Ele saiu com os limões na mão, assim que a
porta se fechou, Vagabundo continuou:
“...
Melhor assim, obrigado. Como eu ia dizendo, meus parabéns, é muito agradável
saber que você ama Ventura do fundo de seu coração e eu tenho ótimas notícias
para vocês...”
Ventura olhou para Gustavo, este sentara-se ao
seu lado e pegara em sua mão.
“... e
não vou me demorar a dizer, porque é uma informação importante. No entanto,
desculpem-me pelos atos de Vagabundo, e vocês podem me mandar o custo da janela
de vidro que ele quebrou. Contudo, como eu disse é uma informação importante.
Eu estava mexendo em minhas coisas no alto de meu palácio quando a rocha dos
reis cintilou e vibrou e foi então que eu soube: Vocês terão uma menina!
Ao que a
gárgula lera isso, Ventura virou-se e deu um beijo na boca de Gustavo, ambos
sorriam muito.
“Ela
apareceu na rocha, será a rainha das rainhas, a verdadeira!, com todo o
respeito, é claro, Ventura Daco. E seu nome me fora revelado: Devem chamá-la de
Emily. Ela será a mulher mais linda e mais inteligente que só houve nos tempos
remotos de Lubrín quando eu ainda era moço, mas algo que não sei ao certo vai
acontecer, quando perguntei a rocha o que era, ela simplesmente emanou um
cheiro de vinho e não revelou mais nada... perdão.
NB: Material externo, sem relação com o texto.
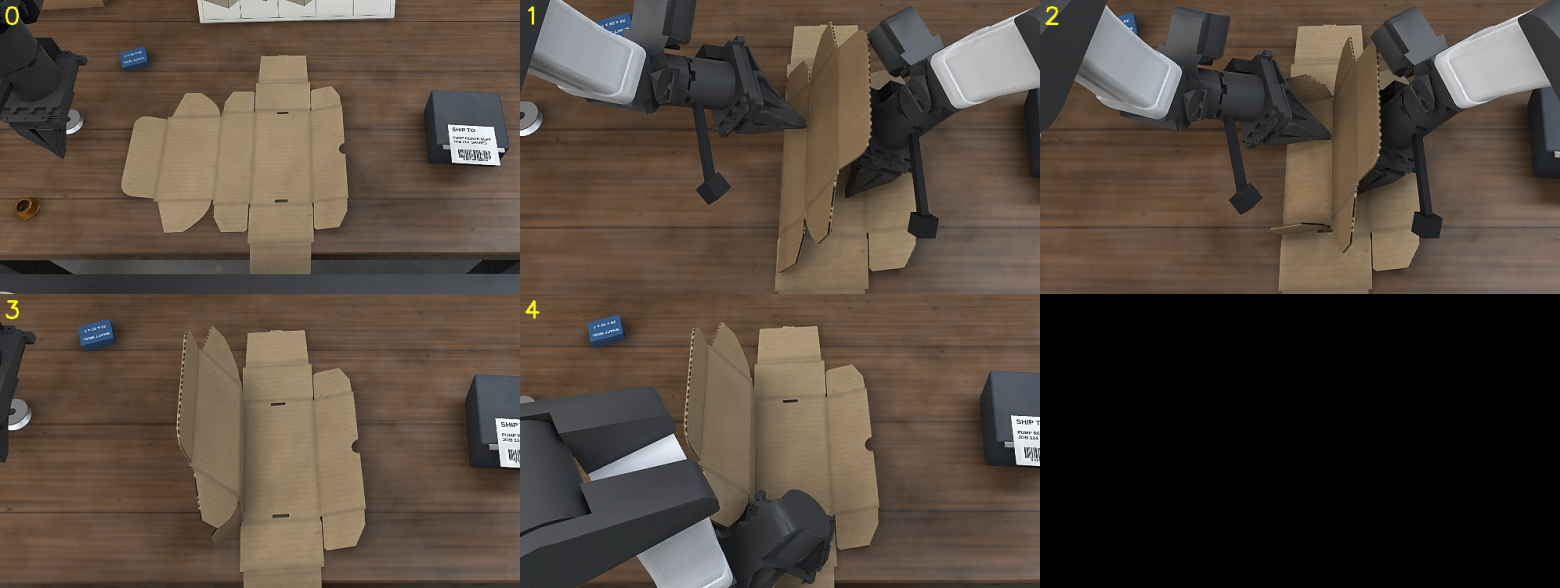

Mais uma vez meus cumprimentos, saudações, parabéns e
agradecimentos. Que os ventos lhes entreguem uma boa Era.
“Victório Ghirash, aos seus dispores e ordens.”
- Bem, é
isso! – disse Vagabundo. - Trabalho feito. Agora... onde eu posso me empoleirar
e ficar quietinho até partir? Estou com preguiça de ir-me agora.
- Muito grato, Vagabundo, mensageiro-gárgula.
Seus serviços foram importantes. Pode ficar no topo de meu trono se quiser, mas
sem dizer uma palavra.
- Estáááá certo! – Ele deu um salto e voou até
o topo do espaldar do trono esquerdo, de Gustavo e ficara lá como se fosse
parte da decoração, os olhos que antes brilhavam, agora eram opacos e ele parecia
que nunca mais iria se mexer. E se pudesse nunca mais o faria, também.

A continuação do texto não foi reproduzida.